Since the Industrial Revolution, automating technologies have made workers redundant in many industries, particularly in agriculture and manufacturing. The recent assumption25 has been that creatives
and knowledge workers would remain much less impacted by these changes in the near-to-mid-term future. Advances in LLMs challenge this premise.

How these trends will impact human workforces is a key but unresolved question. The spread of AI-based applications and tools such as LLMs will not necessarily replace human workers; it may simply
shift them to tasks that complement the functions of the AI. This may decrease opportunities for human beings to distinguish themselves or excel in workplace settings. Their future tasks may involve supervising or maintaining LLMs that produce the sorts of outputs (for example, text or recommendations) that skilled human beings were previously producing and for which they were receiving credit.
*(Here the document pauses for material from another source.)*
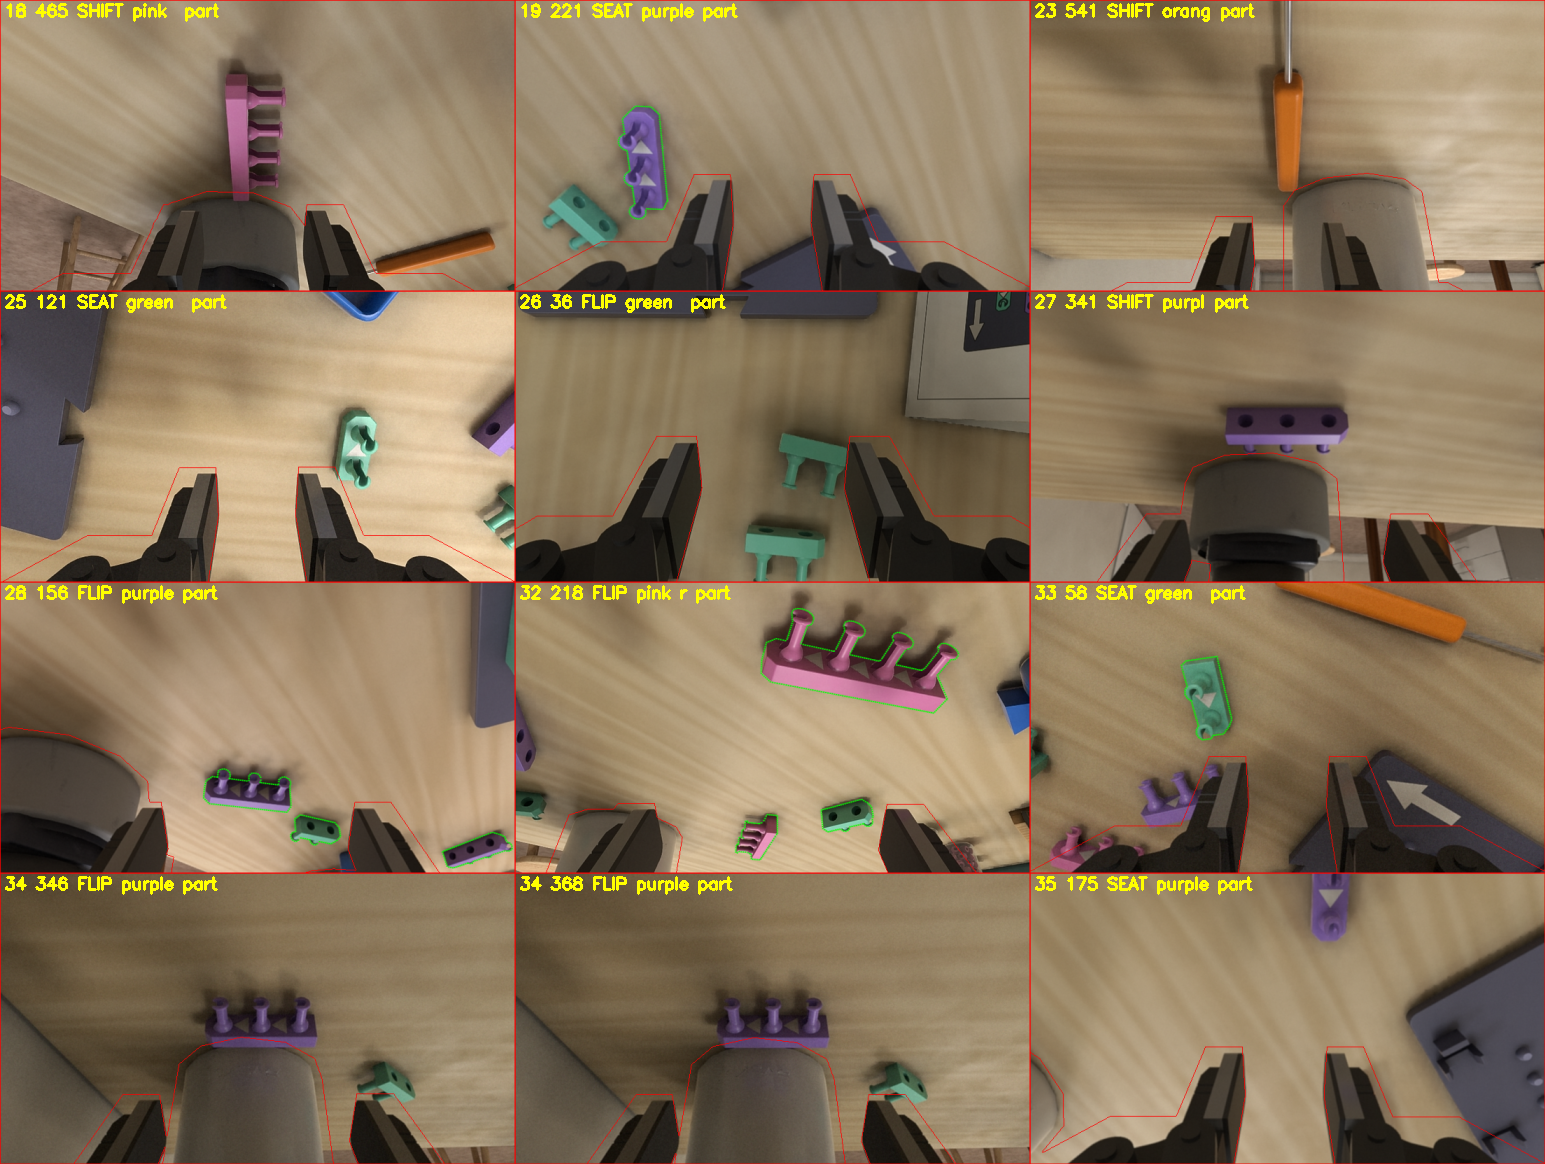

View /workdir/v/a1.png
Consequently, work in a world relying on LLMs might often involve ‘achievement gaps’ for human beings: good, useful outcomes will be produced, but many of them will not be achievements for which human workers and professionals can claim credit.

This may result in an odd state of affairs. If responsibility for positive and negative outcomes produced by LLMs is asymmetrical as we have suggested, humans may be justifiably held responsible for negative outcomes created, or allowed to happen, when they or their organizations make use of LLMs. At the same time, they may deserve less credit for AI-generated positive outcomes, as they may not be displaying the skills and talents needed to produce text, exerting judgment to make a recommendation, or generating other creative outputs.